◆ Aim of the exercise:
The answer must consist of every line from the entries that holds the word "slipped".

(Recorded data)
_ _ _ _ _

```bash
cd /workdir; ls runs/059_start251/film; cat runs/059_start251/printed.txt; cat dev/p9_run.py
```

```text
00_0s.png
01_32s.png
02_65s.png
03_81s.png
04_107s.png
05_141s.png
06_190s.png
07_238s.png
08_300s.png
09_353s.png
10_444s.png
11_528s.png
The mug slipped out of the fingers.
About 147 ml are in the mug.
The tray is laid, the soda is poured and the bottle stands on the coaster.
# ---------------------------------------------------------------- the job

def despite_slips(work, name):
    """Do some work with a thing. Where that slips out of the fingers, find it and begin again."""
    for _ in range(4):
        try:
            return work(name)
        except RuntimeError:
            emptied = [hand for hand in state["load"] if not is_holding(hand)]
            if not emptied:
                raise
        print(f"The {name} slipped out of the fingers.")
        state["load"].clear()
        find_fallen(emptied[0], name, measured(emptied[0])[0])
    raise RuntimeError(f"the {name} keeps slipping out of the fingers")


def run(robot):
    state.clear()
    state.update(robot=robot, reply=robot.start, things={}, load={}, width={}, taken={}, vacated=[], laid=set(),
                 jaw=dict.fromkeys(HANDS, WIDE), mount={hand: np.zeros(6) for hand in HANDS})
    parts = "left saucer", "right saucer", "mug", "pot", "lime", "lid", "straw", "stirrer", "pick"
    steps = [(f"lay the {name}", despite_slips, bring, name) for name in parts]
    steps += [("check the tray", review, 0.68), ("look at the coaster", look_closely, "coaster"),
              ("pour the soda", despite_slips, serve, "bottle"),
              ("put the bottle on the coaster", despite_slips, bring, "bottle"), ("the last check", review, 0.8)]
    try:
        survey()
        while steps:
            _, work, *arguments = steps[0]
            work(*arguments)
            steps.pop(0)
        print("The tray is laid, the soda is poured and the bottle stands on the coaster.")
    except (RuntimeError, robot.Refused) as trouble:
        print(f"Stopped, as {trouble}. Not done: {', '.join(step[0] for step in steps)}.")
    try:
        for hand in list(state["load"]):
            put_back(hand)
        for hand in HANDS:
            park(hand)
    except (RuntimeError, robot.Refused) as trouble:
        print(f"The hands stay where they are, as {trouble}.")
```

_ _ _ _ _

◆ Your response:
The mug slipped out of the fingers.
        print(f"The {name} slipped out of the fingers.")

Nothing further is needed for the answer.